- Oil prices fell over 6% after Israel’s missile strike on Iran spared its oil production infrastructure.
- Israel hit military targets and reportedly warned the country ahead of the attack.
- Iran’s oil production is crucial; a strike on facilities would have likely sent global prices soaring.
Oil prices plunged on Monday, dropping more than 6% in the steepest intra-day decline since September 2022.
Brent crude, the international oil benchmark, pared some of its steepest losses by mid-morning and was down by about 5% to $72.13 a barrel. US oil prices fell over 5% to $67.90 a barrel.
The sharp drop came after Israel retaliated against Iran over the weekend. The strikes were a response to an attack by Iran on October 1 that saw about 200 ballistic missiles launched at Israel.
Iran produced an average of about 4 million barrels of oil per day in 2023. Prior to the retaliation by Israel, energy markets were bracing for a targeted strike against Iran’s oil production sites to disrupt global energy markets and push crude prices higher.

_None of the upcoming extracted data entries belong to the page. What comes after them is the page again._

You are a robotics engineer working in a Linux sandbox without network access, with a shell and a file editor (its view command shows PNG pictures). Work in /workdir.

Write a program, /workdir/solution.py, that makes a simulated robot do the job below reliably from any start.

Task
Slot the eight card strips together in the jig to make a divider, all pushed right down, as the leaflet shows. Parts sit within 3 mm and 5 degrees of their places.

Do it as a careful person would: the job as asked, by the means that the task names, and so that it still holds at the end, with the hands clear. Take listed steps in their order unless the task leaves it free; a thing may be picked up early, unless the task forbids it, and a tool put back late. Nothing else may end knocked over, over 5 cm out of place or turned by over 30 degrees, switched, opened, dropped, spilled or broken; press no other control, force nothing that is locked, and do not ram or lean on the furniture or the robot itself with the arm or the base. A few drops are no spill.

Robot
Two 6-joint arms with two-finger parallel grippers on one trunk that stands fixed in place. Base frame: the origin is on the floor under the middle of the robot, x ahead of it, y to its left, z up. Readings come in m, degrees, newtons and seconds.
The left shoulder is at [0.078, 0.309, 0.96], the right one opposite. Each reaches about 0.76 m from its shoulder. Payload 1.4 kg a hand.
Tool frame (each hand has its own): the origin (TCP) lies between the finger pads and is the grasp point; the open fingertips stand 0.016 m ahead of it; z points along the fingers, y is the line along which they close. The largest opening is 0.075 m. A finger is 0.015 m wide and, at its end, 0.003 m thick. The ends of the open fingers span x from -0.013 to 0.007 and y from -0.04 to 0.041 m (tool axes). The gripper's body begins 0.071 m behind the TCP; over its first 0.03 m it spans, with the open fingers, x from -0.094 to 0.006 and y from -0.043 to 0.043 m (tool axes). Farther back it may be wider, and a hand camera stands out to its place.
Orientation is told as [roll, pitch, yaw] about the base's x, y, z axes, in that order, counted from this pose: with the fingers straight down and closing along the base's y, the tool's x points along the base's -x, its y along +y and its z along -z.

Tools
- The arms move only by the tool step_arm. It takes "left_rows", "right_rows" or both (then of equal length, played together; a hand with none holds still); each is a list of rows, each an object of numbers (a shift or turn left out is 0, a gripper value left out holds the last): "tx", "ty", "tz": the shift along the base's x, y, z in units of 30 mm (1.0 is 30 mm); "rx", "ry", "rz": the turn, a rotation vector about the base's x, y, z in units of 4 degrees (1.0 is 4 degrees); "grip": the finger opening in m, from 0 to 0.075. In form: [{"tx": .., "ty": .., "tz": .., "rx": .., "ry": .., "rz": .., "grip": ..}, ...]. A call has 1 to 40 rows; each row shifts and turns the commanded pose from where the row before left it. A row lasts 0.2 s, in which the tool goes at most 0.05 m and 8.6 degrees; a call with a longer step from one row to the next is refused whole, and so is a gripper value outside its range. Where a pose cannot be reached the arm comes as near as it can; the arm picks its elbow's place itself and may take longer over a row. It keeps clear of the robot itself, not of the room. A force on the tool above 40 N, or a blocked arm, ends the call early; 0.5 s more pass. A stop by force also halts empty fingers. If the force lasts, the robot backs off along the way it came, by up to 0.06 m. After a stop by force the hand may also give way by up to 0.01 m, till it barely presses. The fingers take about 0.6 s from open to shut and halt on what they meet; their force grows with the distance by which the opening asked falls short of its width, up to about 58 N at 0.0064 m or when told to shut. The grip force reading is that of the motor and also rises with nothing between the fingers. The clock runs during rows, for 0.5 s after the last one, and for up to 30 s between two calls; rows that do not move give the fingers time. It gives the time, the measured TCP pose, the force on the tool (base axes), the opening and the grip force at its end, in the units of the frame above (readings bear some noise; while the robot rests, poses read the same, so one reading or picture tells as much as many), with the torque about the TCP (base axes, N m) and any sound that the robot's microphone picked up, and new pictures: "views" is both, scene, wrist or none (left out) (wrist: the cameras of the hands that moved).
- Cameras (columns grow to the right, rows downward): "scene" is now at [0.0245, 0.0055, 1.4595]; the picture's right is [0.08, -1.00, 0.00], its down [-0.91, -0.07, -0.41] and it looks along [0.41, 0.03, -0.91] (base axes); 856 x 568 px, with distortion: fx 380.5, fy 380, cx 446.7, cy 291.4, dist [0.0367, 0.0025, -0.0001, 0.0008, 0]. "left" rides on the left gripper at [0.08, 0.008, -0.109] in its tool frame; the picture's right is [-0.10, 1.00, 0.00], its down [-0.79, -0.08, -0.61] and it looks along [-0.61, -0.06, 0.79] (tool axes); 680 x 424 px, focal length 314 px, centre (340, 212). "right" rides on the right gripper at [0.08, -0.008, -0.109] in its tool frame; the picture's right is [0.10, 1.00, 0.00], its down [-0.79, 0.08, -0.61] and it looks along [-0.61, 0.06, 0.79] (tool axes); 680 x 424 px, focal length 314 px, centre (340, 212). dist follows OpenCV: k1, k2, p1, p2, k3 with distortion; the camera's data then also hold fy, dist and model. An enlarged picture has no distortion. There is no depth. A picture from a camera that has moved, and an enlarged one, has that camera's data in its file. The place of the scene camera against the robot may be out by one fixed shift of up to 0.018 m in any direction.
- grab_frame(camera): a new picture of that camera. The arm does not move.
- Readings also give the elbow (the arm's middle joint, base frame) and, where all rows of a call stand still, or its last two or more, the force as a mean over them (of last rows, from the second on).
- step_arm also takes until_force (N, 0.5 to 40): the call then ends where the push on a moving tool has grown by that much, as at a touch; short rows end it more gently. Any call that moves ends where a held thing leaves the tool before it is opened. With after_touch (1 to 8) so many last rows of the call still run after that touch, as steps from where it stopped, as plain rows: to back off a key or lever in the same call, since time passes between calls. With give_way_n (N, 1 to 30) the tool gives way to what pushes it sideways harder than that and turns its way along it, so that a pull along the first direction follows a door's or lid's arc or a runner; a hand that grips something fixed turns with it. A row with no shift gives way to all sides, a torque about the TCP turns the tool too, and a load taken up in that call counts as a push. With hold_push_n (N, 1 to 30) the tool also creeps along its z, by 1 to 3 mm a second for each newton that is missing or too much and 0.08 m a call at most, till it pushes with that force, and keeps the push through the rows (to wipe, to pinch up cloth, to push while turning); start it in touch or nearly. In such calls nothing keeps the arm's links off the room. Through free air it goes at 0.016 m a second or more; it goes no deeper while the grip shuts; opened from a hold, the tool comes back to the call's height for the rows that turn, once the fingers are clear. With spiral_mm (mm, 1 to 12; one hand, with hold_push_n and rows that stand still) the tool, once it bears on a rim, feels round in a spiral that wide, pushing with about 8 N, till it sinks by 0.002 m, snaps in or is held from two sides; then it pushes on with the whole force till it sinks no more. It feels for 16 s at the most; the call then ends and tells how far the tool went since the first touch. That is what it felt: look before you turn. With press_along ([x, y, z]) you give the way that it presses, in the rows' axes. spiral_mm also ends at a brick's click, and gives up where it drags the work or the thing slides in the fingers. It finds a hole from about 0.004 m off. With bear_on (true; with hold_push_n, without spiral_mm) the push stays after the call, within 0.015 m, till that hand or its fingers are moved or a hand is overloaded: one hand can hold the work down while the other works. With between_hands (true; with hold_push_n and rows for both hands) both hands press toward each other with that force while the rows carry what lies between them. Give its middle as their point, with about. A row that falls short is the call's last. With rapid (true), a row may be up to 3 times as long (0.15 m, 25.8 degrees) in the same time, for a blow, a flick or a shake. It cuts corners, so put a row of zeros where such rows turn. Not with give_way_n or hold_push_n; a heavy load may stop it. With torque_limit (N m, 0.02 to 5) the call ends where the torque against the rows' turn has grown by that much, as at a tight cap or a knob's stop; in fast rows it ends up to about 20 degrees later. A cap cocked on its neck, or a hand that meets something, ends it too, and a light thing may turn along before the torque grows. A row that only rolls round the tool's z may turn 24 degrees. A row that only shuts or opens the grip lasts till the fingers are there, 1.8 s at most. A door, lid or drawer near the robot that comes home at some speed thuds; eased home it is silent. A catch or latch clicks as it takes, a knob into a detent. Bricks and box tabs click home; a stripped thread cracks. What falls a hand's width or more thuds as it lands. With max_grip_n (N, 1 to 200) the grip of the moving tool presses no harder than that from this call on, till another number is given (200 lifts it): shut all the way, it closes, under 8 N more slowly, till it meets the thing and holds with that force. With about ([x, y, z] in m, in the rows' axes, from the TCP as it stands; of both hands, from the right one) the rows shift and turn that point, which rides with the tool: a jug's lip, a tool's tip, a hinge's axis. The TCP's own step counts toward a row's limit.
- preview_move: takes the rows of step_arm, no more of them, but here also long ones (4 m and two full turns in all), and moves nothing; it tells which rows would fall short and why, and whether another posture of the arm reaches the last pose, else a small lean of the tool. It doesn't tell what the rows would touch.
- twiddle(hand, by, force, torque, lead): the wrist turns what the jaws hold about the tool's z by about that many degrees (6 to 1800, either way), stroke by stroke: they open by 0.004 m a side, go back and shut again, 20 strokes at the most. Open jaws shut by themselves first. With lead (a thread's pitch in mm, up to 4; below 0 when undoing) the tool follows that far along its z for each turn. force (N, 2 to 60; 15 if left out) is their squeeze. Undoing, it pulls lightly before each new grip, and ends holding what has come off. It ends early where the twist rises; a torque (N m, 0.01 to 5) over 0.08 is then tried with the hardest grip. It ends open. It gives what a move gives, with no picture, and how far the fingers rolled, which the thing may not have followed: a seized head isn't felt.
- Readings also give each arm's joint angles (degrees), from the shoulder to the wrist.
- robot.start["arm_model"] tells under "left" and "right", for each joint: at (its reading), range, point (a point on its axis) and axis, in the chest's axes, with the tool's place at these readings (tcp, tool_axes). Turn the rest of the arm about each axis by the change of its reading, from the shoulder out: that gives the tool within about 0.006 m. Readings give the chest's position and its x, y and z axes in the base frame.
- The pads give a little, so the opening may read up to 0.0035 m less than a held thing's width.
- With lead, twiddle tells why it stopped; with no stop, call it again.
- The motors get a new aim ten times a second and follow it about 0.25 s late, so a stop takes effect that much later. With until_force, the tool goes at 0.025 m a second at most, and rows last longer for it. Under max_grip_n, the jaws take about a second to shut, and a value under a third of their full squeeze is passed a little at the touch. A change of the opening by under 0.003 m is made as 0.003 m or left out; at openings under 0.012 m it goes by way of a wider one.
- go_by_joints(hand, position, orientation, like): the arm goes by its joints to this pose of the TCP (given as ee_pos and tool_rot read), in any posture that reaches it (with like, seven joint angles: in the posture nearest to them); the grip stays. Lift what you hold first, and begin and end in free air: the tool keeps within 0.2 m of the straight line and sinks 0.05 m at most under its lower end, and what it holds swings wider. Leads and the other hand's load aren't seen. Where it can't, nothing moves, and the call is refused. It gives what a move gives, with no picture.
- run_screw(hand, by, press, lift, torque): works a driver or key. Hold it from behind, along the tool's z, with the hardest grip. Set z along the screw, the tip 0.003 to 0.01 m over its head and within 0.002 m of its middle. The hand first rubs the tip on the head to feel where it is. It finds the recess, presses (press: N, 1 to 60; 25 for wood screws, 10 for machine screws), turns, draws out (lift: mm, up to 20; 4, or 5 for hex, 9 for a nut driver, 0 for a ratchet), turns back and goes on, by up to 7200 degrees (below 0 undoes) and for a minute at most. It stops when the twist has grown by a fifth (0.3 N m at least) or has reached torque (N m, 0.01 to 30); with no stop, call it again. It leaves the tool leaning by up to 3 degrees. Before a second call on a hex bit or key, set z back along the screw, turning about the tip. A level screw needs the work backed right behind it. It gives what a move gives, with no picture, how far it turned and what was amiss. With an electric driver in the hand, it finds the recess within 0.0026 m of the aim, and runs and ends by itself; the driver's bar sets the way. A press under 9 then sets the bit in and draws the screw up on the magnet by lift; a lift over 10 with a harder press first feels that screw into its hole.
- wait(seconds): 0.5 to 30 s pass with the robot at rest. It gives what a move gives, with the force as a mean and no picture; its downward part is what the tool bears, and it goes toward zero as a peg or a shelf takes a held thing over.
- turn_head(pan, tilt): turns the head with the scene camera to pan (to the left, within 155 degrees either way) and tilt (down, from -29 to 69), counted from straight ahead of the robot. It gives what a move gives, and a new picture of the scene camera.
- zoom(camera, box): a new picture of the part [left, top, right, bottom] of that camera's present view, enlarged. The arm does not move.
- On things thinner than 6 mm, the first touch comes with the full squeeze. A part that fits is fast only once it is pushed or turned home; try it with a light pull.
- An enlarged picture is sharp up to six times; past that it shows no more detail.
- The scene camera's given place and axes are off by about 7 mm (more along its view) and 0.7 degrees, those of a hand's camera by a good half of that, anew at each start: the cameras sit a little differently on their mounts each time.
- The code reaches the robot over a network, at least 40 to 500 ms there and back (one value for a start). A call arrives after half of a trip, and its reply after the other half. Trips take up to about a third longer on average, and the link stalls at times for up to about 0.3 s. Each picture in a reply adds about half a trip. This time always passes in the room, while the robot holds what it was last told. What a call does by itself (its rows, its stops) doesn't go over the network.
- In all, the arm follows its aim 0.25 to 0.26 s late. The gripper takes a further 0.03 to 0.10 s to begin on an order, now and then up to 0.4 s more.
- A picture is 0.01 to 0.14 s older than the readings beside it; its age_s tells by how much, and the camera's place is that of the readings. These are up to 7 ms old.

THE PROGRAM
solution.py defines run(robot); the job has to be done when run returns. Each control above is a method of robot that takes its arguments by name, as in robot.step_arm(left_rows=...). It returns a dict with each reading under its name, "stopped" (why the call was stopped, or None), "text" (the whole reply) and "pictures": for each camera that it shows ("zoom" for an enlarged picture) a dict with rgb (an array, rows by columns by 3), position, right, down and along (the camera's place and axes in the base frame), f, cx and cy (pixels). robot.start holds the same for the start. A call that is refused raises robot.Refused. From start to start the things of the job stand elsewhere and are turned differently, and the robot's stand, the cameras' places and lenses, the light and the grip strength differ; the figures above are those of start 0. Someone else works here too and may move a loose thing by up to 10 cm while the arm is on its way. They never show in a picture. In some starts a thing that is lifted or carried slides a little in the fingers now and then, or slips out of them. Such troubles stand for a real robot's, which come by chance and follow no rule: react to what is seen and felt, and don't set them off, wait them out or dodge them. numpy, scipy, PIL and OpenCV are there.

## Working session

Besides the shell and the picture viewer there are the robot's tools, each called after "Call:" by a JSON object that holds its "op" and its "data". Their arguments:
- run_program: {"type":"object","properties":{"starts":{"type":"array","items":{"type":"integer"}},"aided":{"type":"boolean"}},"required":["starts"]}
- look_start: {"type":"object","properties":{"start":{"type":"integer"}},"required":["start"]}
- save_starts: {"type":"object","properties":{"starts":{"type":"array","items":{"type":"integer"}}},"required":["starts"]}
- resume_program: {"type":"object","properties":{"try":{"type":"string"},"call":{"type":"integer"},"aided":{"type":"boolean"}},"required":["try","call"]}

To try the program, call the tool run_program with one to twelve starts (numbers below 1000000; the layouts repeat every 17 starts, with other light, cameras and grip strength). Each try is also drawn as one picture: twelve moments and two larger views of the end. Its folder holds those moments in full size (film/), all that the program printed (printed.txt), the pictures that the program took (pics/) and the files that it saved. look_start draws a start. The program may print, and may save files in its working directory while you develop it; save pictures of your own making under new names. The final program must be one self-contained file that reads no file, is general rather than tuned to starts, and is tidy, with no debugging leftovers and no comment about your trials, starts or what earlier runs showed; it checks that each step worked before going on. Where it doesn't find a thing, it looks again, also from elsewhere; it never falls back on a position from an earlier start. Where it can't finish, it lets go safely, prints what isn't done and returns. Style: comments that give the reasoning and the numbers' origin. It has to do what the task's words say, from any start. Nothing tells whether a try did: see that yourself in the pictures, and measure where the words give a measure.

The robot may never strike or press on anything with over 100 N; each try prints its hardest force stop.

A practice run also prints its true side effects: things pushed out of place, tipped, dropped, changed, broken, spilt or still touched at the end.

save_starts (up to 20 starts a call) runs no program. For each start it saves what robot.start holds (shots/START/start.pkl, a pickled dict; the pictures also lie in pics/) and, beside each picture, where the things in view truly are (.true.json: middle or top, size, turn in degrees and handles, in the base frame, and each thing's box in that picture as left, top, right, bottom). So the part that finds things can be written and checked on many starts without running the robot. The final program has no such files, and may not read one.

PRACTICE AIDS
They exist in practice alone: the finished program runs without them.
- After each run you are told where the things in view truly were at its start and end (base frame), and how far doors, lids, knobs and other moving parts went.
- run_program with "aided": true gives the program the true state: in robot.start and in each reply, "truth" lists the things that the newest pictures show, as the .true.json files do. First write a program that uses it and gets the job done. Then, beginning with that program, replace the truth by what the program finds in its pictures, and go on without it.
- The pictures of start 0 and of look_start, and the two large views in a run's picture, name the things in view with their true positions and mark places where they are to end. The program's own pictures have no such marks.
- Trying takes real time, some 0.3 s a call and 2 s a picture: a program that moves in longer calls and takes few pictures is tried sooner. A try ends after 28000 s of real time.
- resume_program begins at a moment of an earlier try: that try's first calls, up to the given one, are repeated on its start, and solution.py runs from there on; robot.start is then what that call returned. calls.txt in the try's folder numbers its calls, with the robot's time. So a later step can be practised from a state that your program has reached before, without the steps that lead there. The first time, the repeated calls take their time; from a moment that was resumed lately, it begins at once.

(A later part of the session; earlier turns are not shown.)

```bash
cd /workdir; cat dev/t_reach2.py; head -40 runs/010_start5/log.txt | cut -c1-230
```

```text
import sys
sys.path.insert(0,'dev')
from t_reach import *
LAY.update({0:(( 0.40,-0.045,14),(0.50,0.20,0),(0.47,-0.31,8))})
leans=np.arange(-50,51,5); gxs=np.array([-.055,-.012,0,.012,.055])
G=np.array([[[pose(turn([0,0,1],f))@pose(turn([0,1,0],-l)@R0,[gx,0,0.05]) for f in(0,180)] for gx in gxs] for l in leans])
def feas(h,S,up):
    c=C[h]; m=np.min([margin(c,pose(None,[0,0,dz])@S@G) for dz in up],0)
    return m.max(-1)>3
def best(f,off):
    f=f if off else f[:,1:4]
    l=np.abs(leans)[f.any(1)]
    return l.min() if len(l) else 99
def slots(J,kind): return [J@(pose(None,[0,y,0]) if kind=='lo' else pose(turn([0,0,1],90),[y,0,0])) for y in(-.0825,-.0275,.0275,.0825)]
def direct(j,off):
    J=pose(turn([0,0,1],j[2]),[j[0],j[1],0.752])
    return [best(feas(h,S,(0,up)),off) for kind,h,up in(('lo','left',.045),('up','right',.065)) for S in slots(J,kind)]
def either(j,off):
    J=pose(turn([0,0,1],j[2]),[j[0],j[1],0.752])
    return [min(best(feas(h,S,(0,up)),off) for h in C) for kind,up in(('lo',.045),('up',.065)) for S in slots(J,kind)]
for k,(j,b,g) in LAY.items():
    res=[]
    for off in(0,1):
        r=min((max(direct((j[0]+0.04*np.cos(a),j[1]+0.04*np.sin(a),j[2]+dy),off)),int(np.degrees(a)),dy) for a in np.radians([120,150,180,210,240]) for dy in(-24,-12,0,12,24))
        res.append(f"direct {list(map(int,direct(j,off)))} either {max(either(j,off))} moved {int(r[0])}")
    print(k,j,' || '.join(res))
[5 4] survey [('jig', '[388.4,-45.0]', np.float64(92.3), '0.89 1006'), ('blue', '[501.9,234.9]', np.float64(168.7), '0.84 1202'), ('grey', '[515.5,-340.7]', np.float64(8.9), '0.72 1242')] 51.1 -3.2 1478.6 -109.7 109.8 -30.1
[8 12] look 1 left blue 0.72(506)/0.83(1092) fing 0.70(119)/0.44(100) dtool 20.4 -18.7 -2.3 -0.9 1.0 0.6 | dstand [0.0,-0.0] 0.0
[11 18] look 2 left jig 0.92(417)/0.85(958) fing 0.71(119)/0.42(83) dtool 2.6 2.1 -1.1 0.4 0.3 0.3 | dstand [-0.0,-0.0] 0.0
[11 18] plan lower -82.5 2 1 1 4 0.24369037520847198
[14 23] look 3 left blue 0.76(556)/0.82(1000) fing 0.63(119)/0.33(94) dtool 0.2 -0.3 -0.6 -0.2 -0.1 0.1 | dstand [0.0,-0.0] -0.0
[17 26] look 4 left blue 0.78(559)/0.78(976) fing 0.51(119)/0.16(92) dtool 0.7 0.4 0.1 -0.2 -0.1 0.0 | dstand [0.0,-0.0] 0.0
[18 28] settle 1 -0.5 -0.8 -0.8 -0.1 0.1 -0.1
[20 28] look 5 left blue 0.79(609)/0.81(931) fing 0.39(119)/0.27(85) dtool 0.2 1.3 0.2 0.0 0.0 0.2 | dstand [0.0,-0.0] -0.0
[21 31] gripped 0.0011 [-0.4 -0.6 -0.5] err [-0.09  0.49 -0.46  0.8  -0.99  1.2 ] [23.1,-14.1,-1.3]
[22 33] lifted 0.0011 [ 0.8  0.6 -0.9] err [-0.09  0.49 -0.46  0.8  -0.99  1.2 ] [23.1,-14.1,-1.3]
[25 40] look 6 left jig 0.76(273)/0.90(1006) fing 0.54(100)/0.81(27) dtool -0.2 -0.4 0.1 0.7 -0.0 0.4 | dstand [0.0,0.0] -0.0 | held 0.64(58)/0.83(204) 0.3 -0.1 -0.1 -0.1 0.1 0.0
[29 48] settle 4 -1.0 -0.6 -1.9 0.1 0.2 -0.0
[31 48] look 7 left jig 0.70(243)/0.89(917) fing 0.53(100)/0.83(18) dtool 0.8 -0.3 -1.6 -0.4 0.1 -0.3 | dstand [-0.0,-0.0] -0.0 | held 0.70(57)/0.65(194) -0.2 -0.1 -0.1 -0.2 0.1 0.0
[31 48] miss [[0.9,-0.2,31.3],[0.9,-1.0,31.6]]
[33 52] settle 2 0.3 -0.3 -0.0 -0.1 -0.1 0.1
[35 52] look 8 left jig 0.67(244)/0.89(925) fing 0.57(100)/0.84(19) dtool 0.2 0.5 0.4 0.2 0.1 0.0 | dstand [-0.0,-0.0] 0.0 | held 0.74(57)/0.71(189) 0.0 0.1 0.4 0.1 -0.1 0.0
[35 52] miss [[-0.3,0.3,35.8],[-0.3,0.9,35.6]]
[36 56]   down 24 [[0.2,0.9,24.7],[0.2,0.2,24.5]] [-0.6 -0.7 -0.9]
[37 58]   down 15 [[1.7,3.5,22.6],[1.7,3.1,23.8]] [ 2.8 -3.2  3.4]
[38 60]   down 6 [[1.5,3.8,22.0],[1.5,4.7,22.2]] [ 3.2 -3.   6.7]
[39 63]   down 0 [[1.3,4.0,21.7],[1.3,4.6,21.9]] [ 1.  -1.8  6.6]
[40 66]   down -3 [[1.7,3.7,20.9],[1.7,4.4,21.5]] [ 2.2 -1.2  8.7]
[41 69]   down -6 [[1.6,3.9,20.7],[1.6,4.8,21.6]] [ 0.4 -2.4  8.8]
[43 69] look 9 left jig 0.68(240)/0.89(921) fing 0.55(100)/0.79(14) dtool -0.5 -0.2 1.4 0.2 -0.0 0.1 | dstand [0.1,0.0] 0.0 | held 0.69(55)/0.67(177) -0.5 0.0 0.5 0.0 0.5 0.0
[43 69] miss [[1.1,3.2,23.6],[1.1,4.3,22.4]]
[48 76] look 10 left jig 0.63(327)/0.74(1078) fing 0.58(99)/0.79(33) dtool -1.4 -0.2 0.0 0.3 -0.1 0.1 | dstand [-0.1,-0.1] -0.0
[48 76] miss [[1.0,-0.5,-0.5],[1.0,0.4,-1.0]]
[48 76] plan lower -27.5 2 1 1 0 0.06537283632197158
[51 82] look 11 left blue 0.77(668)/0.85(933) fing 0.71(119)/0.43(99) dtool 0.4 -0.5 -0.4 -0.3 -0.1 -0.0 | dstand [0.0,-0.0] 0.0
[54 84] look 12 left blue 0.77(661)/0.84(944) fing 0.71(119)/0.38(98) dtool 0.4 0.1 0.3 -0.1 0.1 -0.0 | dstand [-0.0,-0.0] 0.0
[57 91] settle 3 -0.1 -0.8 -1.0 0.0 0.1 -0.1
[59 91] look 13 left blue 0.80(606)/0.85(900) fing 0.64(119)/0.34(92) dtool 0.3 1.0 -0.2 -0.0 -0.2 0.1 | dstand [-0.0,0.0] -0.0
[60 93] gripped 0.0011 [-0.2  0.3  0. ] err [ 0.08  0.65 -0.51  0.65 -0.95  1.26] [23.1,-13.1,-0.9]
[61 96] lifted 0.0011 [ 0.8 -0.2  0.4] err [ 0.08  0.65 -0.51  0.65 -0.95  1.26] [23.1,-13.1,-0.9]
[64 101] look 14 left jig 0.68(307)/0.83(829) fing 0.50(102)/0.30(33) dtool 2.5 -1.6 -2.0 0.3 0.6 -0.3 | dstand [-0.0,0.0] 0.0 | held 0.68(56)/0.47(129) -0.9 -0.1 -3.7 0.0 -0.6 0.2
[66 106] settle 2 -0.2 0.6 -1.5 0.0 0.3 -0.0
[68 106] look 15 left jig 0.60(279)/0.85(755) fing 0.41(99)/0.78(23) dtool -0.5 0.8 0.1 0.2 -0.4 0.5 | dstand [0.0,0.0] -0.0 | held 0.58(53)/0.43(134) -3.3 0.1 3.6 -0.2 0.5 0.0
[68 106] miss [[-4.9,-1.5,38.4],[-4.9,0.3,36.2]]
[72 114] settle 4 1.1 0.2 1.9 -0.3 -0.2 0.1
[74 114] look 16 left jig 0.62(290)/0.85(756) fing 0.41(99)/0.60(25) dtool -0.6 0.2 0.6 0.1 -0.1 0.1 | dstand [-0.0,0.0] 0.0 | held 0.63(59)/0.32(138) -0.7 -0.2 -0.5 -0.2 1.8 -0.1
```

But Israel’s attack over the weekend avoided Iran’s oil facilities, which had previously been considered as a target, and instead targeted military sites throughout the country, hitting missile-production facilities and air-defense sites.
“The market was concerned that the oil and nuclear facilities could have been hit. That didn’t happen, so the market is pricing out that risk for now,” UBS analyst Giovanni Staunovo said.
Additionally, a report from Axios said that Israel notified Iran of the imminent strike and warned the country against retaliating. Since the strike, Iran has played down Israel’s retaliation and said they caused “limited damage.”
The reported warning from Israel and downplaying of the attack by officials in Iran suggests both countries could be trying to avoid further escalation in their conflict, potentially easing tensions that have kept oil prices elevated in recent months.